Image. above: Werner Mantz Haus der Kolnischen Zeitung, Pressa (Haus der Kölnischen Zeitung), 1928 Keulen, Deutschland
Architekten: Wilhelm Riphahn und Caspar Maria Grod © Werner Mantz/Nederlands Fotomuseum
The Perfect Eye
Werner Mantz likes to depict the everyday in his photographs. The exhibition “The Perfect Eye” at the Bonnefantenmuseum brings together the photographer’s life’s work in a retrospective with around 300 photographs, linking three narrative strands: firstly, his independent work, secondly his architectural photography and thirdly his portrait photography. In addition, Mantz’s various (art) historical periods from Cologne as well as from Central and South Limburg in the Netherlands are linked together.
Short biography Werner Mantz
In 1921, the young photographer Werner Mantz opened his first studio for architectural photography in the centre of his home town of Cologne. The 1920s were the ideal time for this, as Cologne was far ahead of its time in terms of the realisation of important, modern urban expansion plans. This is how Werner Mantz produced his most famous works and, as a photographer of the New Building movement, he received commissions from renowned architects such as Riphahn, Klotz, Mendelsohn and Wirminghaus. From 1932, Mantz maintained a second photographic studio in Maastricht. With the rise of National Socialism in Germany, he decided to settle there for good in 1938. With the opening of his studio on the Vrijthof in spring 1939, Werner Mantz switched to child portrait photography more or less out of necessity. Generations of Maastricht citizens were immortalised by him. These portraits have the same quality of craftsmanship and persuasiveness as his earlier works.

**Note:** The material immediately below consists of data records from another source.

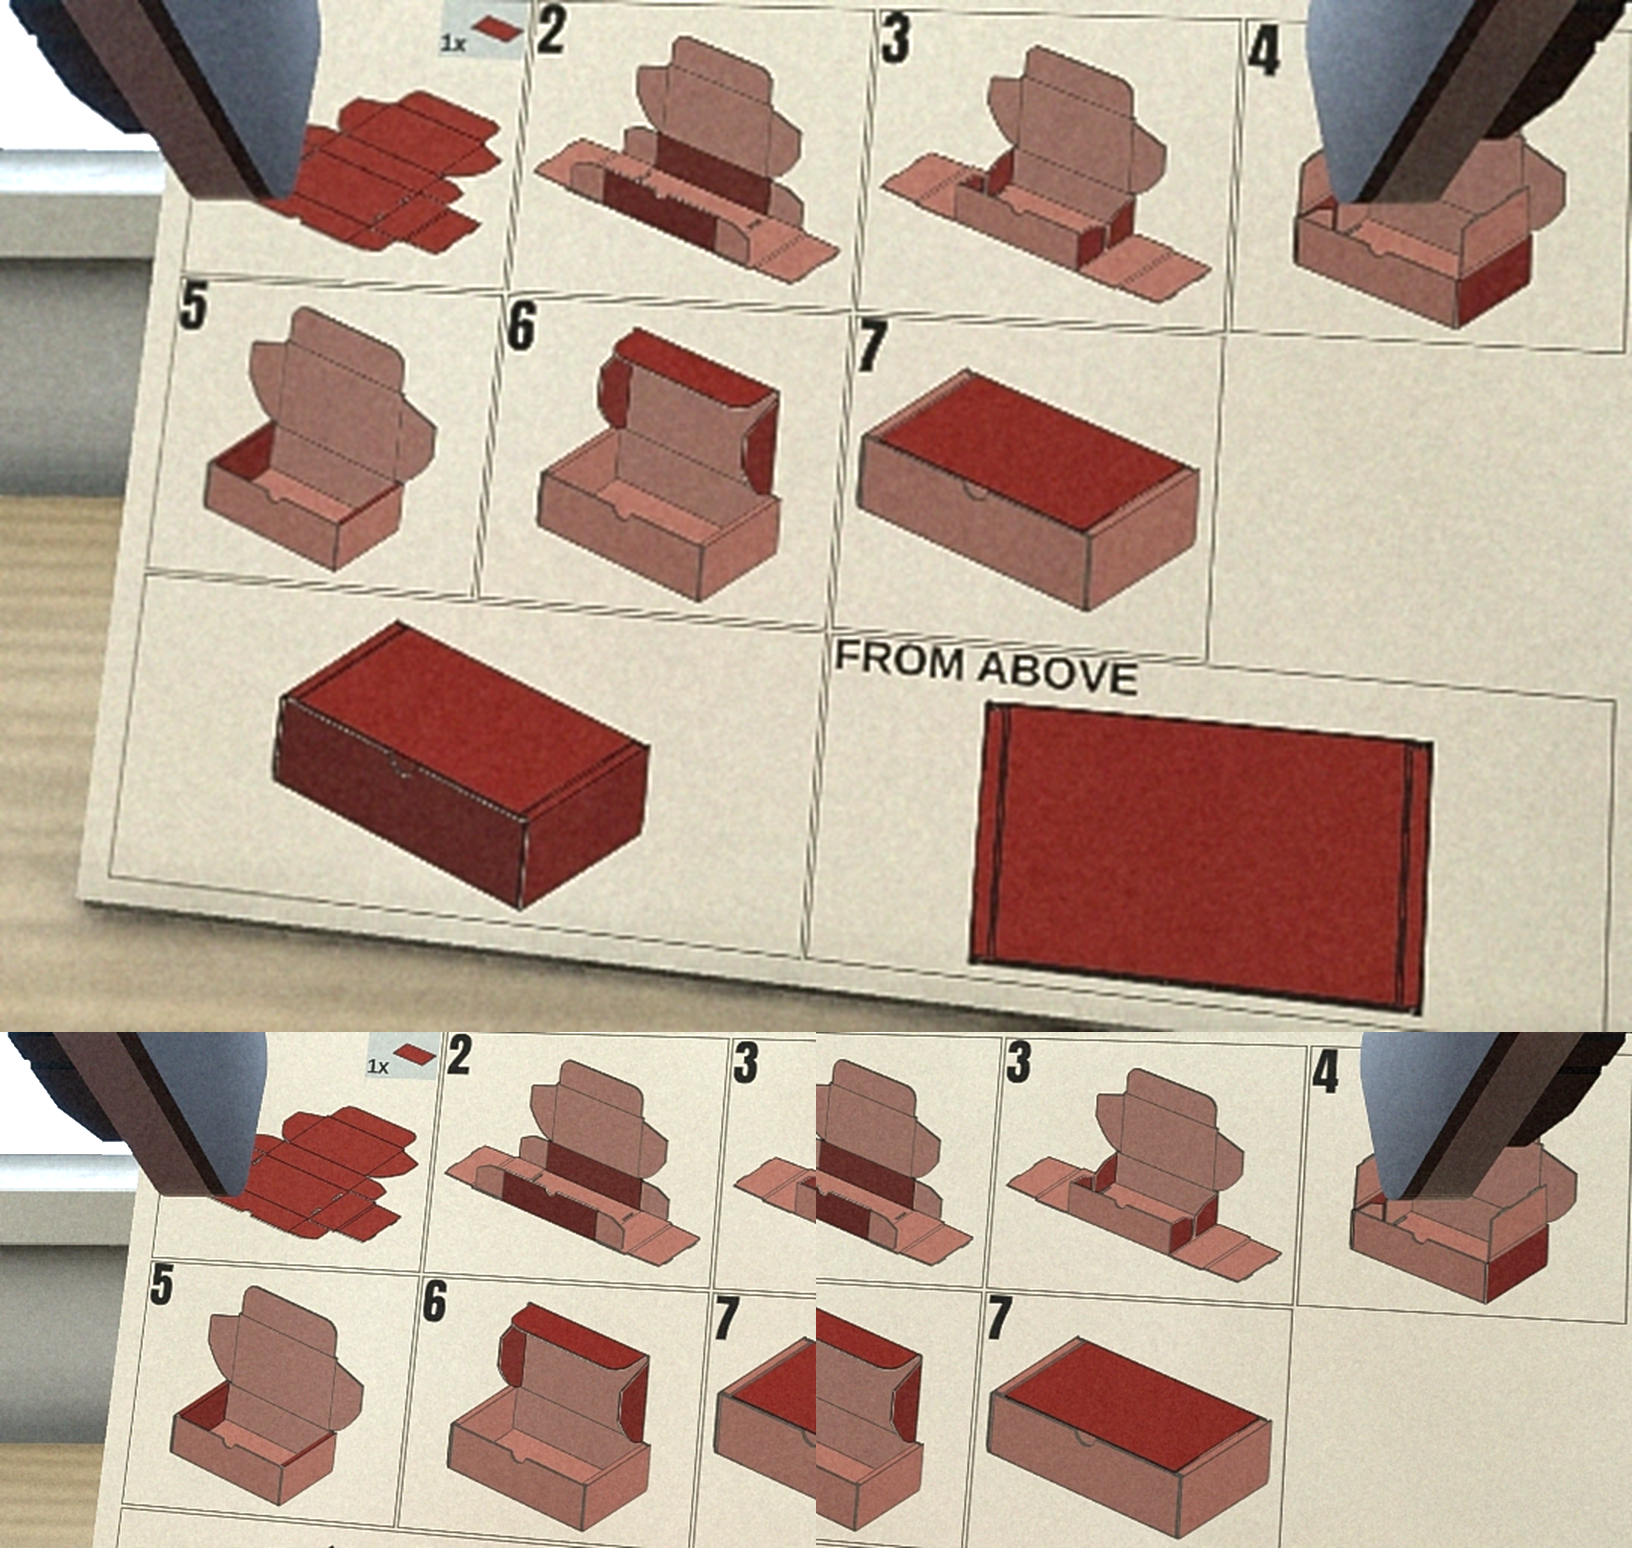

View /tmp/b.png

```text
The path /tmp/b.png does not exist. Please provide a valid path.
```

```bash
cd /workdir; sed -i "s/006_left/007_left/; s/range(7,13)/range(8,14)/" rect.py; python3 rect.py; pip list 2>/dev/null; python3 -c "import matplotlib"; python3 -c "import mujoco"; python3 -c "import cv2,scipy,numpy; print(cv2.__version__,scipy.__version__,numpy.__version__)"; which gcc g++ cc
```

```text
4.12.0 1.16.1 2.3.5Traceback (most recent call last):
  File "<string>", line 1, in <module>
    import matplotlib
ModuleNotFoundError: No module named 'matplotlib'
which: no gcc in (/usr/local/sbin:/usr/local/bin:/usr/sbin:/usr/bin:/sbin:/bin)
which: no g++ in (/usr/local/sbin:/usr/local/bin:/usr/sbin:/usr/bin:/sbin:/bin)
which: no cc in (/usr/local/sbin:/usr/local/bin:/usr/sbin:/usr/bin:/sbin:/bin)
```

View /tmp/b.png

A great source of inspiration
Mantz is considered a “missing link” in the development of photography in the 1920s. His work is the link between the artistic avant-garde of his time and a purely artisanal, functional photographic practice – at a time when the historiography of photography was just beginning to move. The artistic potential of the medium was retroactively recognised, Werner Mantz was “rediscovered” as a photographer and his architectural photographs were exhibited at Documenta 6 (1977) in Kassel. It is now clear that the quality of Mantz’s photography derives from a combination of three different qualities: His technical skill, his understanding of everyday subjects and his great creative talent for developing an individual and coherent visual language within the often narrowly defined framework of a commission.
In collections around the world
Mantz’s work was regularly shown in group and solo exhibitions both during his life and afterwards. His work is represented in the collections of over 30 museums on four continents worldwide, such as the Bonnefantenmuseum, Nederlands Fotomuseum (Dutch Museum of Photography, Rotterdam), Museum Ludwig (Cologne), J. Paul Getty Museum (Los Angeles, USA), Museum of Modern Art (New York, USA), Canadian Centre for Architecture (Montreal, Canada), Tate (London, UK), Centre Pompidou (Paris, France) and Tokyo Photographic Art Museum (Tokyo, Japan). Presentations of his work are limited in particular to Mantz’s German period or to thematic parts of his extensive oeuvre, and until now his photographs have never been presented completely and coherently.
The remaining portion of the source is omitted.